[olug] Web Site Certificates - OT

Dan Anderson dan-anderson at cox.net
Thu Jul 31 22:51:30 UTC 2008


On Thu, Jul 31, 2008 at 4:57 PM, Will Langford <unfies at gmail.com> wrote:
> re: CACert
> If an SSL cert is invalid or is spoofed or however you wanna befall evil.
> Can you return to the original root cert issuer and complain ?  Can someone
> be held liable ?  What if the original root cert gets compromised and
> someone creates some bogus signages ?

Yes, you can complain (as I recall you are obligated to notify them)
and there is some very limited liability.

> In short -- while having  a central trusted signing area is needed, is it
> generally a farce to charge more than a buck or two for the service because
> some automated script generates signage for the client to use on their
> domains ?

All commercial CAs do some sort of validation, in my experience the
expensive CAs do a bit more.

> How does $200 buy you better protection than $2 ?
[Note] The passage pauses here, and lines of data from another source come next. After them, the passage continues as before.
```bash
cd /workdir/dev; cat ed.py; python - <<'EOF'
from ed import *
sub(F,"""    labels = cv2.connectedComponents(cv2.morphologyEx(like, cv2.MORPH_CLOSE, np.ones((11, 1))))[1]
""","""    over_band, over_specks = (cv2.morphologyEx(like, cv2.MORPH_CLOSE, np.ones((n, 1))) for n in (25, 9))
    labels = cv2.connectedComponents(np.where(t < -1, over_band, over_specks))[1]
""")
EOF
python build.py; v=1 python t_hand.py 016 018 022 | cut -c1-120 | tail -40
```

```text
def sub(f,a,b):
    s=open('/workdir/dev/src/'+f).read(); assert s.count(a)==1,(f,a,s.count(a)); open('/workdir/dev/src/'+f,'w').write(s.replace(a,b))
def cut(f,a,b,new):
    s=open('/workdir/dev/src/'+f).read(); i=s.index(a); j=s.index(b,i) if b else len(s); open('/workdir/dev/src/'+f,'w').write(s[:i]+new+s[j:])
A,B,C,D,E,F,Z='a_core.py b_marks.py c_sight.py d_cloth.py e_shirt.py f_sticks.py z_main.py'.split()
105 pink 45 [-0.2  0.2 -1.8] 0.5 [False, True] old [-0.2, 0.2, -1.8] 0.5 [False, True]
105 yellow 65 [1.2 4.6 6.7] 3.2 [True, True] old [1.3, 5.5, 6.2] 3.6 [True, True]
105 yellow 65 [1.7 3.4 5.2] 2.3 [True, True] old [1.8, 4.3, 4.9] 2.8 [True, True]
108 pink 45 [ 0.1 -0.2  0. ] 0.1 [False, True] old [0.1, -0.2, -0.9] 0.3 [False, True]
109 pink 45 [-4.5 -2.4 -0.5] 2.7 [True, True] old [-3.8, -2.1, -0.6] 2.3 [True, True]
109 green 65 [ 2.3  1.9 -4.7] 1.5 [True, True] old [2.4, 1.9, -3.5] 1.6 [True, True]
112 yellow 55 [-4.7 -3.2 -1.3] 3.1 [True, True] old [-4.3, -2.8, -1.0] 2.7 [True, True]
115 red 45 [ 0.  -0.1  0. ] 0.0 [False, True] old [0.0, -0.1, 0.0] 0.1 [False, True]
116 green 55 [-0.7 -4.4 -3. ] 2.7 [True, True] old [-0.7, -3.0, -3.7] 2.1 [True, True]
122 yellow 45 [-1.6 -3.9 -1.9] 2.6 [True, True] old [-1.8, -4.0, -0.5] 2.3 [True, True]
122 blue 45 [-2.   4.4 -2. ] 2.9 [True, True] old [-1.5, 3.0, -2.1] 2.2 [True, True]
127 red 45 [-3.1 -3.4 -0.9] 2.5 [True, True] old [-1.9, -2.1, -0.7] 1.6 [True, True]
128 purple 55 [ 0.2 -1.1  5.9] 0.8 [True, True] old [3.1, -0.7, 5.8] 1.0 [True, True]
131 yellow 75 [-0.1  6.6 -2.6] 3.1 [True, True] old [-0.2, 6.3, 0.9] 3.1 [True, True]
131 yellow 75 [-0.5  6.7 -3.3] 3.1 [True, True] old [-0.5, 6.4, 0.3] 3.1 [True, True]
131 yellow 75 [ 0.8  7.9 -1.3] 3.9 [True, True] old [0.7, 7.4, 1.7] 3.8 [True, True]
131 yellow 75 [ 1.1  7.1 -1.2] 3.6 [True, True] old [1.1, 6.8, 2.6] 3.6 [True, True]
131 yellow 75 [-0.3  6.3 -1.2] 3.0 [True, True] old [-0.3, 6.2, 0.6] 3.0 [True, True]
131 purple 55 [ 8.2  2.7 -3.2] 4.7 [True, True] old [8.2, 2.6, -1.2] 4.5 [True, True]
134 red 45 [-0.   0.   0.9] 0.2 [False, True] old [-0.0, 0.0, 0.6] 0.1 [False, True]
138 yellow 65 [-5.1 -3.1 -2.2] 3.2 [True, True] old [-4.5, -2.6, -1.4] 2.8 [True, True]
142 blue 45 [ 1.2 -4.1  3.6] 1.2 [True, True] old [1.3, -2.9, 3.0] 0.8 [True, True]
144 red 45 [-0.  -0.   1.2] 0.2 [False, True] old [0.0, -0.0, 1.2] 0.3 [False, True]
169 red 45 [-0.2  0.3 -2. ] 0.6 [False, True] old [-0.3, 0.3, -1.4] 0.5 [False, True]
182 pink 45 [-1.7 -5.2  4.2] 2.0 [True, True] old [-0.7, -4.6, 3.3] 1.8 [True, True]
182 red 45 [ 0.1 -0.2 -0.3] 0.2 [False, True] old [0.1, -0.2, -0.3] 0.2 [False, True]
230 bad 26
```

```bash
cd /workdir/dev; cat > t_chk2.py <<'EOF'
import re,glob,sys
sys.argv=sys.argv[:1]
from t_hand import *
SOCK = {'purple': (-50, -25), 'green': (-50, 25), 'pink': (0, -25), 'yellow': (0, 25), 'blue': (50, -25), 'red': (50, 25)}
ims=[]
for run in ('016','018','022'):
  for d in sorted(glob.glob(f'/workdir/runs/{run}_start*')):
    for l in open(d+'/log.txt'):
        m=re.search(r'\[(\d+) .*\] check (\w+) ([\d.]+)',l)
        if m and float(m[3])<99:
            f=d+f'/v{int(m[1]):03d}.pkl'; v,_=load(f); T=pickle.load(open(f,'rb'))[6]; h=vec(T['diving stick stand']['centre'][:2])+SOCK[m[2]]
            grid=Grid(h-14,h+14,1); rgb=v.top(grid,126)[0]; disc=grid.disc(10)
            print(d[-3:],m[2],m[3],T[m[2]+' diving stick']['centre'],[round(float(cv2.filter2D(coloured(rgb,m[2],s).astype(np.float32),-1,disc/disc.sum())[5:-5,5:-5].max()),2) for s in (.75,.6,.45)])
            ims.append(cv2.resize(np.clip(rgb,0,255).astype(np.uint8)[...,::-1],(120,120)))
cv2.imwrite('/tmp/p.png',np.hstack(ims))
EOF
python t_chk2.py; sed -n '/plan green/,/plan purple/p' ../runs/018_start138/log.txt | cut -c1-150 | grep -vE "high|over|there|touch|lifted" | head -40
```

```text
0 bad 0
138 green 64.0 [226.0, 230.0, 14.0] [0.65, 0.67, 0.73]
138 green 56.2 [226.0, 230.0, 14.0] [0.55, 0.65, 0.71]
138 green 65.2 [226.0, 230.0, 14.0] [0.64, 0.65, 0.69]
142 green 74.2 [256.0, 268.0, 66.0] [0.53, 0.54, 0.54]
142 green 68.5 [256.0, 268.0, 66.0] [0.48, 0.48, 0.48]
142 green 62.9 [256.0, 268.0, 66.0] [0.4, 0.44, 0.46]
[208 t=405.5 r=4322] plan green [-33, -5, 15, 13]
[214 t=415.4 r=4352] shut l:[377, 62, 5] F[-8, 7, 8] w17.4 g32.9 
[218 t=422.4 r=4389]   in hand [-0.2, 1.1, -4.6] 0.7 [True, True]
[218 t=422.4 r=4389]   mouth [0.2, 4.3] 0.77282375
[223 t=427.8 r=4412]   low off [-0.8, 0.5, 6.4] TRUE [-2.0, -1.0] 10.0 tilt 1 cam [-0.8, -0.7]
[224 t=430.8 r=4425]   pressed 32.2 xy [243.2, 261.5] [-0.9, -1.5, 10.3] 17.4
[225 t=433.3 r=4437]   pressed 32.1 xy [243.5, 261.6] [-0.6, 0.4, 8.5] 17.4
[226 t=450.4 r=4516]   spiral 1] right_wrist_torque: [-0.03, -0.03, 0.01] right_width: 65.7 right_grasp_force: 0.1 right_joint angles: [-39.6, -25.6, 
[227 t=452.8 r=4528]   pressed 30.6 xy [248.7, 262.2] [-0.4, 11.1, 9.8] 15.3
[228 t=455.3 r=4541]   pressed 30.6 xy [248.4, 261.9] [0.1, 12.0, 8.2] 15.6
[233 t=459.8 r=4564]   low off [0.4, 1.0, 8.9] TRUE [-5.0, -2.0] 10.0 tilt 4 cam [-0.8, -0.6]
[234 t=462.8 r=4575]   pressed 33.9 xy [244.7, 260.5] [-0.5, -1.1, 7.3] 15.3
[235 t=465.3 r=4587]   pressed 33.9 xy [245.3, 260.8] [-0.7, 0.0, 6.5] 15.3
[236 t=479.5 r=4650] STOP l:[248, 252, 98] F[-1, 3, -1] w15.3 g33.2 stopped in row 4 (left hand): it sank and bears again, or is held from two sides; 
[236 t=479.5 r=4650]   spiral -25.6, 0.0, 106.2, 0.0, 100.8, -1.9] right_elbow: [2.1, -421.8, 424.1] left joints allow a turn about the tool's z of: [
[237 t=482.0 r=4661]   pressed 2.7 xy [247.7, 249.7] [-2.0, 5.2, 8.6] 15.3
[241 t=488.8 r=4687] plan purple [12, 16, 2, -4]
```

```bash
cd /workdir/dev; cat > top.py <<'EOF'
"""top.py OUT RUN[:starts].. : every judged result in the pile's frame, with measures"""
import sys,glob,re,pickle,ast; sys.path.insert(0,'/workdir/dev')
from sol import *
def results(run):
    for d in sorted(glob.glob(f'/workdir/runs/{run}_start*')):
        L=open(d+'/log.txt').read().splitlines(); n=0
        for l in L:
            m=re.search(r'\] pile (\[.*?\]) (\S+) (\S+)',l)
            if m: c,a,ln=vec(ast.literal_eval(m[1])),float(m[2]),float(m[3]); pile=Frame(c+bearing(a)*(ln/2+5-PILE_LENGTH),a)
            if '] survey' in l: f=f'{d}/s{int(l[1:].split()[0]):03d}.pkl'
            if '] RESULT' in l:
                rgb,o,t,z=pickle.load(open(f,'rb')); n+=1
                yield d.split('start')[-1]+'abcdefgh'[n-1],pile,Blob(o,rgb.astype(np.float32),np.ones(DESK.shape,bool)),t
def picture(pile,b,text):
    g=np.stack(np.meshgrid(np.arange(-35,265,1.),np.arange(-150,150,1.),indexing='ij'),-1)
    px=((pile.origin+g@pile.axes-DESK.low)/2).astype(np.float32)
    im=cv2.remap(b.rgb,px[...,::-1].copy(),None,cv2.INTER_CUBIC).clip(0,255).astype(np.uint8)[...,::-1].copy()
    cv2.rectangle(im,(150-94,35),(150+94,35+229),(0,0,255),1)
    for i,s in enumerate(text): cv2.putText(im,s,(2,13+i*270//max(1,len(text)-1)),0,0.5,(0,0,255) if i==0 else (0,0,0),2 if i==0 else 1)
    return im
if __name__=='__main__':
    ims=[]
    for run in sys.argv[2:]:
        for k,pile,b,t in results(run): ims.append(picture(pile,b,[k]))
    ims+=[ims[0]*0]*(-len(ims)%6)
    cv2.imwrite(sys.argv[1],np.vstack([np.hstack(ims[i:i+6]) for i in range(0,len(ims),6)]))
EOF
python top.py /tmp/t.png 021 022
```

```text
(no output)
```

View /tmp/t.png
It mostly buys you better support and compatibility (and probably
better infrastructure).  GoDaddy is cheap, but if you want lots of
technical support the bigger, more expensive players are probably a
better match.

There's also some piece of mind that comes with selecting a CA that
has been in business since the mid-90's and still has a good
reputation.  If WellsFargo trusts Verisign for their SSL, it is
probably good enough for lawn-darts.com.  Similarly, you might be able
to buy auto insurance from "Bob's Insurance and Bait" but you might be
better off with State Farm. (I realise this is kind of FUD'y, but at
least for me it plays into the equation - maybe $1000 for a cert is
not out of line if it is protecting millions of dollars in
transactions).

>  How does the
> $20/year I pay maintain the original ~4k of data that the master cert is ?

The $20 a year pays for a tiny bit of the infrastructure and support
(including validation).

> For my $20 do I get retribution if evil is afoot ?

Not much, but you get some degree of protection and maybe you
practiced "due care" to protect your site.